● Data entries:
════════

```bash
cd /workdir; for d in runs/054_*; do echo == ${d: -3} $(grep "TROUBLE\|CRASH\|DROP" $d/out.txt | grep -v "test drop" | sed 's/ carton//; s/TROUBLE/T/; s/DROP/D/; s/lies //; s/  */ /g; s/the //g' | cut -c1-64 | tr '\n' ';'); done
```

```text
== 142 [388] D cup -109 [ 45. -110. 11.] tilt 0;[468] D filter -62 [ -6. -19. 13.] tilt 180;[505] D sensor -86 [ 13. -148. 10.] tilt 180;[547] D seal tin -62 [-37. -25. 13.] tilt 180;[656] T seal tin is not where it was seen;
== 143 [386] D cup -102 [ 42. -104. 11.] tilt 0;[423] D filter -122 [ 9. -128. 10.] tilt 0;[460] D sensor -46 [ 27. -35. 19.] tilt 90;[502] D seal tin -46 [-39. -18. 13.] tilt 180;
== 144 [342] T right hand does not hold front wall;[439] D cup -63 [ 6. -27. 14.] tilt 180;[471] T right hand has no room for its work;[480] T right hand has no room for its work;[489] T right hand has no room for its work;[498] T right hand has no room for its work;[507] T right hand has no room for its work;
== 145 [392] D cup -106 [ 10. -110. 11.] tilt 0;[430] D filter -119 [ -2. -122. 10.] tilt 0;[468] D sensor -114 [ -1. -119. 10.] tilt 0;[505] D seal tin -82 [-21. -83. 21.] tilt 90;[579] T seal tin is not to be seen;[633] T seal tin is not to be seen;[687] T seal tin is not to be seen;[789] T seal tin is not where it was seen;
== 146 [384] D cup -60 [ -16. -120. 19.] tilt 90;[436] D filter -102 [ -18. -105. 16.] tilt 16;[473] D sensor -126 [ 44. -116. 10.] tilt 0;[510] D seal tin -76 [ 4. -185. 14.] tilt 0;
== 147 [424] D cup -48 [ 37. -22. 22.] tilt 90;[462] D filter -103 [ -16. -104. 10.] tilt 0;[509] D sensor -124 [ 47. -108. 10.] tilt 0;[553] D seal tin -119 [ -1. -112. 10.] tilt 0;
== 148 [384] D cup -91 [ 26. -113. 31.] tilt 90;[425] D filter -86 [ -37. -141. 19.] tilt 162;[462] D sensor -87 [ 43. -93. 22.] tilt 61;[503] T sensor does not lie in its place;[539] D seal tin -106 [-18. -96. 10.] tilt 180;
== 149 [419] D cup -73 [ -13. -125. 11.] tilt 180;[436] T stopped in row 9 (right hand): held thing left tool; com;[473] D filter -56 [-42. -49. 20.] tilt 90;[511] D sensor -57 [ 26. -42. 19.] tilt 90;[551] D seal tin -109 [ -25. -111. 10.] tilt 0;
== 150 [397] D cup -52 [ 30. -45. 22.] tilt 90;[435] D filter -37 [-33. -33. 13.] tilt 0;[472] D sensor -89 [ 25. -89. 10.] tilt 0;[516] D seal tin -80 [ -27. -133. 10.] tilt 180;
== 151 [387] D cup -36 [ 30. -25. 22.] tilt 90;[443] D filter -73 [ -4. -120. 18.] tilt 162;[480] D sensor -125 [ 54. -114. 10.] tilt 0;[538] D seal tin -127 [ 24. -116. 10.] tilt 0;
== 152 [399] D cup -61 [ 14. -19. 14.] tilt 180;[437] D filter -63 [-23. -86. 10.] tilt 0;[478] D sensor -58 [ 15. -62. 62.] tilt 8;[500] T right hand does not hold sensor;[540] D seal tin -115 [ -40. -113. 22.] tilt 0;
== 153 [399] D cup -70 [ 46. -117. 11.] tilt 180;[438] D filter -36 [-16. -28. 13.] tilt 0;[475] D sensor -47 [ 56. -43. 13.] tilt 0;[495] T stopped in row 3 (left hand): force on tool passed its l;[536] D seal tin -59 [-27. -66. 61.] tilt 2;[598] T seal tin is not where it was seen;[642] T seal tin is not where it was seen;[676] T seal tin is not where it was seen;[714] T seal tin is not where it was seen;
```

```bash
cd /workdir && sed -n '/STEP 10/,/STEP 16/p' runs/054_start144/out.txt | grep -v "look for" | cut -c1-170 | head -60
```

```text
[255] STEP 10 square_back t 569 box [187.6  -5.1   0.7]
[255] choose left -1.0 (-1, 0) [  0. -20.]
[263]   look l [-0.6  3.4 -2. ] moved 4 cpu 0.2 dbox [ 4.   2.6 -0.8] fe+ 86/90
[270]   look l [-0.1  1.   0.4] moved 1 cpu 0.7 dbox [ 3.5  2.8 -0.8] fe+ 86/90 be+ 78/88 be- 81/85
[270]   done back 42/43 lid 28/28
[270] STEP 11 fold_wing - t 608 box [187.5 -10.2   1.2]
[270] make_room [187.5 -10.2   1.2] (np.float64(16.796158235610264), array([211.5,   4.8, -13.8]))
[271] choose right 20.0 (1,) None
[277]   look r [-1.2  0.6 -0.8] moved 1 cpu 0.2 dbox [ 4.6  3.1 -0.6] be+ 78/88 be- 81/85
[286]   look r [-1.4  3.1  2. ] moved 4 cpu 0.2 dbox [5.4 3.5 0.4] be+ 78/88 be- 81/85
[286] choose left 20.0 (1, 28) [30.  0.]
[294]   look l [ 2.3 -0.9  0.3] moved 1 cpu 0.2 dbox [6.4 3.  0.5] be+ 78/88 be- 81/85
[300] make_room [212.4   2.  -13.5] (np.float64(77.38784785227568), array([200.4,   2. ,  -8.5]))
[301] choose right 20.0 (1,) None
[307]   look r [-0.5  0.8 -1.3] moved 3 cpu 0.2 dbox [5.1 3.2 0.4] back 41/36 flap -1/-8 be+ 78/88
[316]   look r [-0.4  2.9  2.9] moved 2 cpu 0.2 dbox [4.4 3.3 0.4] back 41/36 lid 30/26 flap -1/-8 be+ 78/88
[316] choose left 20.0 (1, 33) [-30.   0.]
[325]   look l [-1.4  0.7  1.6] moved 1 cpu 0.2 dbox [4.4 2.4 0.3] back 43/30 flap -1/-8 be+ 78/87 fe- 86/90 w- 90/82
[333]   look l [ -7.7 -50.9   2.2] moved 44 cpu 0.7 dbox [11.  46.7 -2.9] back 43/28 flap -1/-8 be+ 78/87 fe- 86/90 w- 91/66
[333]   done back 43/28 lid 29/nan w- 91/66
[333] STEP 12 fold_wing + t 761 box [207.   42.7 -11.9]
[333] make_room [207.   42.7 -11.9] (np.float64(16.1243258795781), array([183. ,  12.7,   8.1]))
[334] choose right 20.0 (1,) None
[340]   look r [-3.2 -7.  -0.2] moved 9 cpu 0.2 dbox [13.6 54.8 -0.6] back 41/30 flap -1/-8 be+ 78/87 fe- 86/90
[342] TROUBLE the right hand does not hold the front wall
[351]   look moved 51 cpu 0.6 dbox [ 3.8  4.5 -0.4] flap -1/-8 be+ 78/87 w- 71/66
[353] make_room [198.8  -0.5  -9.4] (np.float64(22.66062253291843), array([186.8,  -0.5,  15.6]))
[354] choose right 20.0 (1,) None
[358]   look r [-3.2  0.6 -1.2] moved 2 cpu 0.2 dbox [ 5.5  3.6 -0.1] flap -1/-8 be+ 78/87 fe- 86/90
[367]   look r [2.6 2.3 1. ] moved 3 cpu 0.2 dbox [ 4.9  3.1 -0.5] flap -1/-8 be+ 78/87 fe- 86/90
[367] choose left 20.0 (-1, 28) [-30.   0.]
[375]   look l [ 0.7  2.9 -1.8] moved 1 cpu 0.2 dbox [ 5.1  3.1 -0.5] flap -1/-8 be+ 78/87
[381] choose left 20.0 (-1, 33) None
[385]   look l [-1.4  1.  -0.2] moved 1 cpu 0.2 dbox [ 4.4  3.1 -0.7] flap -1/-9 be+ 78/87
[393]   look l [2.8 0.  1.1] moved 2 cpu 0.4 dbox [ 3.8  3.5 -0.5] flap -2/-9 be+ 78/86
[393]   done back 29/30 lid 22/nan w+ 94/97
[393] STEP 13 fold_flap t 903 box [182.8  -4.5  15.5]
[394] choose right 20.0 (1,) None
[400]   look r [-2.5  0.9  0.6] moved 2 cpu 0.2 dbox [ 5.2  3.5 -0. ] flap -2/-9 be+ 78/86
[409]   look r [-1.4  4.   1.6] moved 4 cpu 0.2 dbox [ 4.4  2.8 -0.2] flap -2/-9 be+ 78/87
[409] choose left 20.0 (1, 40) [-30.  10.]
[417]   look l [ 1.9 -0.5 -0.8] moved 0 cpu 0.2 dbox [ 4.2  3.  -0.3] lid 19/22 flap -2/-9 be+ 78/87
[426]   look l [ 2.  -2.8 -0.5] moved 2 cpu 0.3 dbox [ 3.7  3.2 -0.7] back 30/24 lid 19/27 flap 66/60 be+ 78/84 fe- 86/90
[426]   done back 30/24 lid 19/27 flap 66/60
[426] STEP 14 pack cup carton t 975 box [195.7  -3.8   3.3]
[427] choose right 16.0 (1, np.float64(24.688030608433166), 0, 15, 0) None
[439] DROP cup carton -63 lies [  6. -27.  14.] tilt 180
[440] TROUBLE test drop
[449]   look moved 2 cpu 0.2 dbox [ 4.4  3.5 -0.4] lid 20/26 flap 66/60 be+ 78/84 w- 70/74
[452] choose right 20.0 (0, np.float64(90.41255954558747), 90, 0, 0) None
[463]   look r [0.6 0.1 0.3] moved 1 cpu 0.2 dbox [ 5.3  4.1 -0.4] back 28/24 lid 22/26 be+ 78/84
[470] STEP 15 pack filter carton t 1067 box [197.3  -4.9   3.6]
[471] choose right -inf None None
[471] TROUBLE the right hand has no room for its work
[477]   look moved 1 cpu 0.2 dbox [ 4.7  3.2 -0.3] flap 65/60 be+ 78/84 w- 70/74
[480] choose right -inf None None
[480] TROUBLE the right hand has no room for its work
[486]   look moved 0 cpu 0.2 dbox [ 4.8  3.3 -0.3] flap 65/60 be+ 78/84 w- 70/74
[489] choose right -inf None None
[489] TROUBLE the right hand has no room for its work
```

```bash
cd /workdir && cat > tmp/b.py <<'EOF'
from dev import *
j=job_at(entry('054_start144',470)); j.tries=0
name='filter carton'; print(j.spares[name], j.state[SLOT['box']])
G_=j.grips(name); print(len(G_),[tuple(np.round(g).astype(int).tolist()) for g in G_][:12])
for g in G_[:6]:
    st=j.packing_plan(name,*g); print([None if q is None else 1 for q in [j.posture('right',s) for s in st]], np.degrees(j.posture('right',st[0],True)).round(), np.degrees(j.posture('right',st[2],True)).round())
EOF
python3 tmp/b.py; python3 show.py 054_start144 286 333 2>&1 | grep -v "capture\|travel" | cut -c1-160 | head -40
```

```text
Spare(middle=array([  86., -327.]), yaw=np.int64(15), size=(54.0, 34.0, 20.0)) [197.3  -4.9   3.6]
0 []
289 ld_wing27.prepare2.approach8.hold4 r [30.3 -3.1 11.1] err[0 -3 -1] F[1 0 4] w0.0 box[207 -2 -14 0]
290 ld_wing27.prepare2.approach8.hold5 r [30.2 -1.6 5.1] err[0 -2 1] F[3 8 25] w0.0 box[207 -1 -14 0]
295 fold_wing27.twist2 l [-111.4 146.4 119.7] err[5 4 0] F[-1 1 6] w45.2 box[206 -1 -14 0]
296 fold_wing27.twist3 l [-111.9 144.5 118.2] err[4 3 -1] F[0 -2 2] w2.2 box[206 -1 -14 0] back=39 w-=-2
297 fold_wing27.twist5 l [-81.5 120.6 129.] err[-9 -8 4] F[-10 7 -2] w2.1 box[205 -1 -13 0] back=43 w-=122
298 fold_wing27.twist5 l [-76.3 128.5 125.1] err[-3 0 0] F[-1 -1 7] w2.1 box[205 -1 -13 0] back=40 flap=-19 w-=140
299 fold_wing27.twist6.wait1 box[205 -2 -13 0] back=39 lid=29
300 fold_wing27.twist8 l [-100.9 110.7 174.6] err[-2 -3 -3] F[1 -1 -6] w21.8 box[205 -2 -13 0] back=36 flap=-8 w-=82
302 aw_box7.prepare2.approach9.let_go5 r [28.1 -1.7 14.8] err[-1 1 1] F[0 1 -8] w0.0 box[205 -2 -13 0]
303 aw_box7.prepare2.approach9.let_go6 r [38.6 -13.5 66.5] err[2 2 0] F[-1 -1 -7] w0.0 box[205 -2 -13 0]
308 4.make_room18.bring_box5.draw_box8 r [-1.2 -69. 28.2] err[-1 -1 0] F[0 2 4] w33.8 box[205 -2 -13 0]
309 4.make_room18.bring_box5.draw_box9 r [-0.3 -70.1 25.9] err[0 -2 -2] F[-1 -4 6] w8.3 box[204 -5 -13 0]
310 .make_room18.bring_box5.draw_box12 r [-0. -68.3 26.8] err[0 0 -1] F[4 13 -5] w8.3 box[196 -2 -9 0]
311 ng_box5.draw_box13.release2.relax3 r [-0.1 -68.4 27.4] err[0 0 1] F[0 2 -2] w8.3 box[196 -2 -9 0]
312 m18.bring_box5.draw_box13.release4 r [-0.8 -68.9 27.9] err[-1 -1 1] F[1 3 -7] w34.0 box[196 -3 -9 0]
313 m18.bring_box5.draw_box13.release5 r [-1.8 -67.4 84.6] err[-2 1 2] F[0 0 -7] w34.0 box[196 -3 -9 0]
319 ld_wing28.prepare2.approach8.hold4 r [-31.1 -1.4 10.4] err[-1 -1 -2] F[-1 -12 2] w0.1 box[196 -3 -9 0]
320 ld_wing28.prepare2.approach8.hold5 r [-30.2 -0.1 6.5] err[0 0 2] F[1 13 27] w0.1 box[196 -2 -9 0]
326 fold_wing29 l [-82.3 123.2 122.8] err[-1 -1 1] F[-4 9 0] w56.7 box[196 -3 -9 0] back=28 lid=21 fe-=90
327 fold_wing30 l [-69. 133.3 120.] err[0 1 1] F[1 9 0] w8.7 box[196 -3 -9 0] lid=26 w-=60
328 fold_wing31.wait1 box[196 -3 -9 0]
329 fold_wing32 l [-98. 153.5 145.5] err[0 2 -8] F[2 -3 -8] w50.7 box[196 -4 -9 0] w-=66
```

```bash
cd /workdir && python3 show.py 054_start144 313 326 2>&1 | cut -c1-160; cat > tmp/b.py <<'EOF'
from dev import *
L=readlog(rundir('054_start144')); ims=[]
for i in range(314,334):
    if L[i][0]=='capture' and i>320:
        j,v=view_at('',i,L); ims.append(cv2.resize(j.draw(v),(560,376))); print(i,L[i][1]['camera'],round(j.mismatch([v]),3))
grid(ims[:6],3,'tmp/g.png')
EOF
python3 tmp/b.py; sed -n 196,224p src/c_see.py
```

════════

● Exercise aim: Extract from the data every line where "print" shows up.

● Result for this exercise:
name='filter carton'; print(j.spares[name], j.state[SLOT['box']])
G_=j.grips(name); print(len(G_),[tuple(np.round(g).astype(int).tolist()) for g in G_][:12])
    st=j.packing_plan(name,*g); print([None if q is None else 1 for q in [j.posture('right',s) for s in st]], np.degrees(j.posture('right',st[0],True)).round(), np.degrees(j.posture('right',st[2],True)).round())
        j,v=view_at('',i,L); ims.append(cv2.resize(j.draw(v),(560,376))); print(i,L[i][1]['camera'],round(j.mismatch([v]),3))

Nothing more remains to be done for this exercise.